Die Parteien streiten über den Fortbestand ihres Arbeitsverhältnisses nach Unterzeichnung eines Aufhebungsvertrags. Die Klägerin wurde beschuldigt, Einkaufspreise in der EDV der Beklagten manipuliert zu haben, um einen höheren Verkaufsgewinn vorzutäuschen. Nach einer etwa zehnminütigen Pause, in der die drei anwesenden Personen schweigend am Tisch saßen, unterzeichnete die Klägerin den von der Beklagten vorbereiteten Aufhebungsvertrag, der eine einvernehmliche Beendigung des Arbeitsverhältnisses zum 30. November 2019 vorsah. Die Klägerin hat den Vertrag wegen widerrechtlicher Drohung angefochten. Die Details des Gesprächsverlaufs sind umstritten.
Die Klägerin hat in ihrer Klage den Fortbestand ihres Arbeitsverhältnisses nach dem 30. November 2019 gefordert. Sie behauptet, dass ihr eine außerordentliche Kündigung und eine Strafanzeige angedroht wurden, wenn sie den Aufhebungsvertrag nicht unterschreiben würde. Ihre Bitte um eine längere Bedenkzeit und um die Möglichkeit, Rechtsrat einzuholen, wurde abgelehnt, was gegen das Gebot fairen Verhandelns verstoßen habe. Das Arbeitsgericht gab der Klage statt, während das Landesarbeitsgericht sie auf die Berufung der Beklagten hin abwies.

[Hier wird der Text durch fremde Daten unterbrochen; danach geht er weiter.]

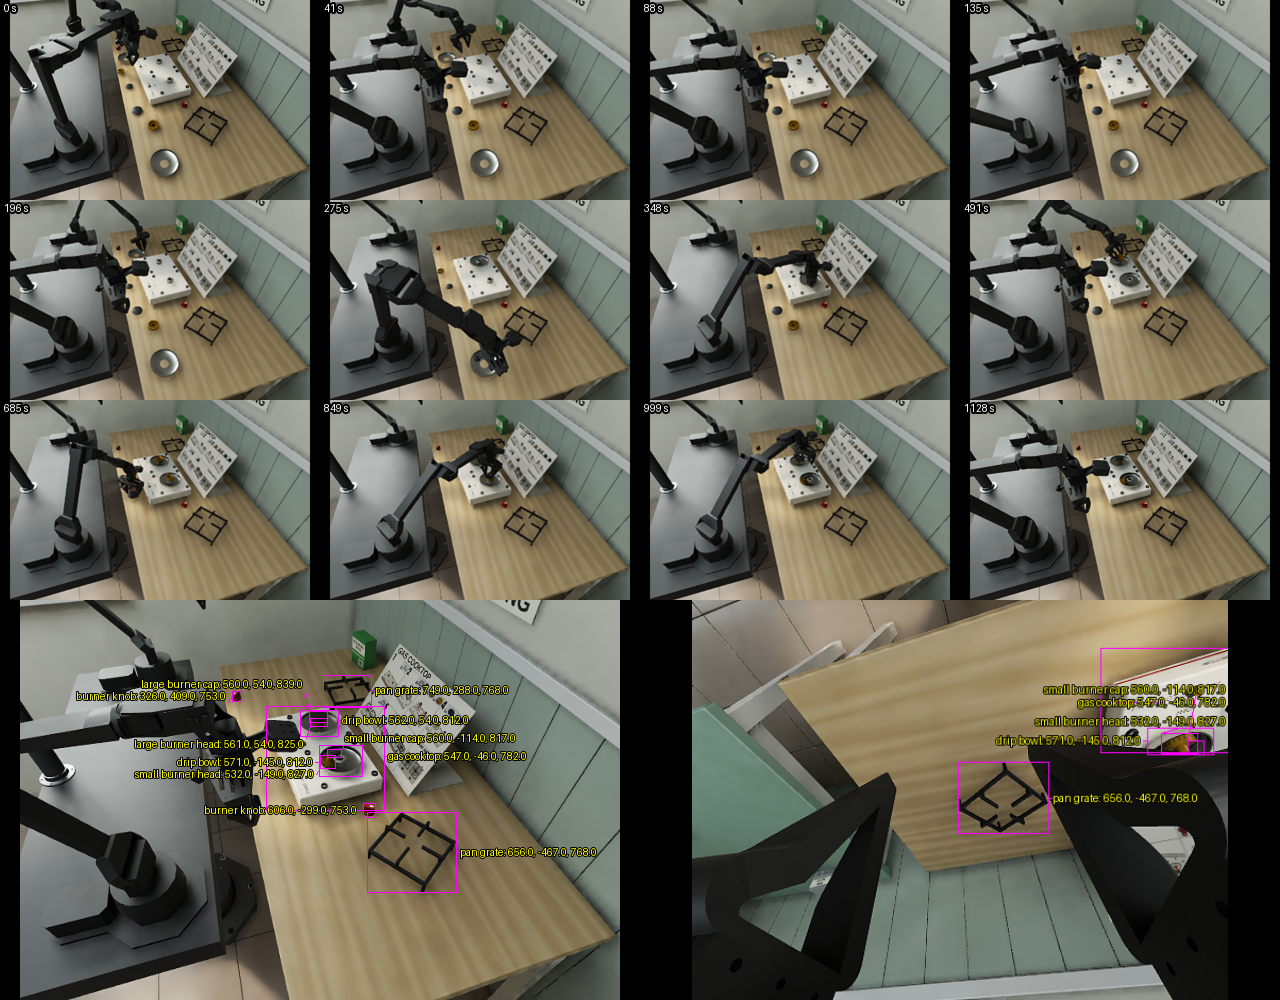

Die Revision der Klägerin vor dem Sechsten Senat des Bundesarbeitsgerichts war erfolglos. Selbst wenn der von der Klägerin dargestellte Gesprächsverlauf zugunsten der Klägerin berücksichtigt wird, fehlt es an der Widerrechtlichkeit der behaupteten Drohung. Die Beklagte hat nicht unfair verhandelt und somit nicht gegen ihre Pflichten aus § 311 Abs. 2 Nr. 1 iVm. § 241 Abs. 2 BGB verstoßen. Die Entscheidungsfreiheit der Klägerin wurde nicht dadurch verletzt, dass der Aufhebungsvertrag entsprechend § 147 Abs. 1 Satz 1 BGB nur zur sofortigen Annahme unterbreitet wurde. Das Landesarbeitsgericht ist auf der Grundlage der vom Senat in der Entscheidung vom 7. Februar 2019 (- 6 AZR 75/18 -) entwickelten Maßstäbe zu dem gleichen Ergebnis gelangt.
Bundesarbeitsgericht, Urteil vom 24. Februar 2022 – 6 AZR 333/21 –
Vorinstanz: Landesarbeitsgericht Hamm, Urteil vom 17. Mai 2021 – 18 Sa 1124/20 –
Quelle: Pressemitteilung des Bundesarbeitsgerichts vom 24.2.2022
Hinweis Dieser Beitrag dient nur zu Informationszwecken und stellt keine rechtliche Beratung dar. Bei konkreten Rechtsfragen sollten Sie immer einen Anwalt für Arbeitsrecht konsultieren, um eine individuelle und fundierte Beratung zu erhalten.